The following introductions each have their own research goals and scope of analysis. The introduction from a synchronic perspective offers a broad view of the exodus narrative (Exod 1:1–15:21), in accordance with the scope of this commentary. The introduction from a diachronic perspective, on the other hand, treats the entire book of Exodus. This is because the stages that underlie the final form of the text consist of compositions that are not limited to the first part of the book of Exodus. In some cases, the decisive evidence for the presence of a layer of literary extension is found in Exod 16–40; as such, a comprehensive view of the text is required in order to successfully sketch the literary history of the book.

A. The Biblical Exodus Narrative – A Synchronic Analysis

1. “Synchronic Interpretation” as Literary-Aesthetic Interpretation

The term “synchronic” is firmly anchored yet only vaguely defined in biblical scholarship. Though we cannot repeat the debate here,1 it is nevertheless necessary to give a brief account of the way this commentary understands the term.

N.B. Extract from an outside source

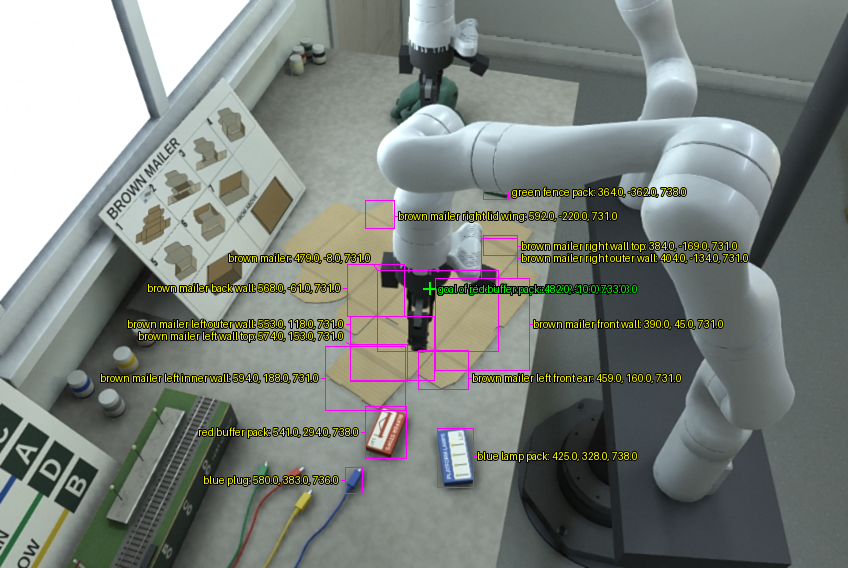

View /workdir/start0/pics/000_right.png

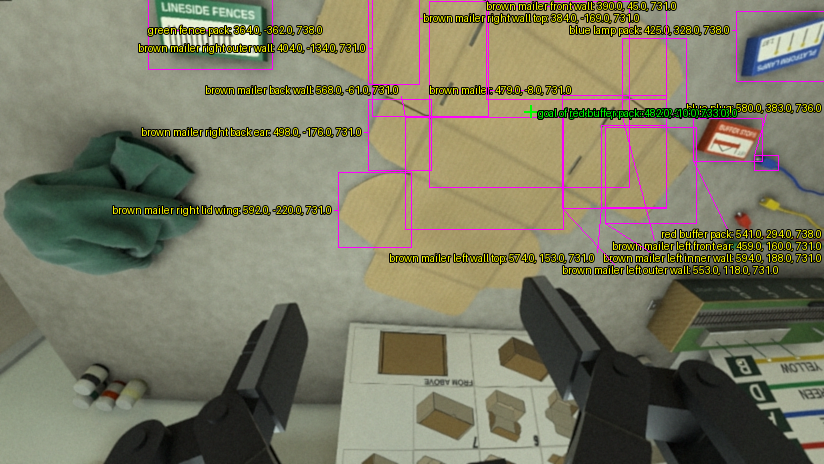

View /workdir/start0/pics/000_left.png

Synchronic Interpretation in Exodus Commentaries

In addition to this, it is helpful to cast a glance next at the significance of synchronic interpretation for more recent commentaries on the book of Exodus.2 Synchronic interpretation has now firmly established itself in the discipline; nevertheless, the understanding of this perspective is variously accentuated and often is defined in contrast to a diachronic perspective (cf. section B.1. of this introduction for the diachronically oriented commentaries).

Of these commentaries, the first to be mentioned is Das Buch Exodus by the Jewish scholar and Rabbi Benno Jacob. This comprehensive book was written in German between 1934 and 1944. Because its author had to flee Nazi Germany it has only been accessible in a restored German edition since 1997. The commentator orients himself towards the extant Hebrew text, which he analyzes in light of an intimate knowledge of the classical Jewish interpretive literature and with great linguistic precision. Benno Jacob’s primary concern is to work out the “religious thoughts and intentions” of the Torah, “according to which the narrative has been shaped in the way it has and not in some other way.”3 This point of view is combined with a healthy scepticism towards historically analytical biblical scholarship that has its source in Christian Protestantism. In particular, Jacob vehemently rejects the theory of literary sources, which at the time of his writing was almost the only dominant theory.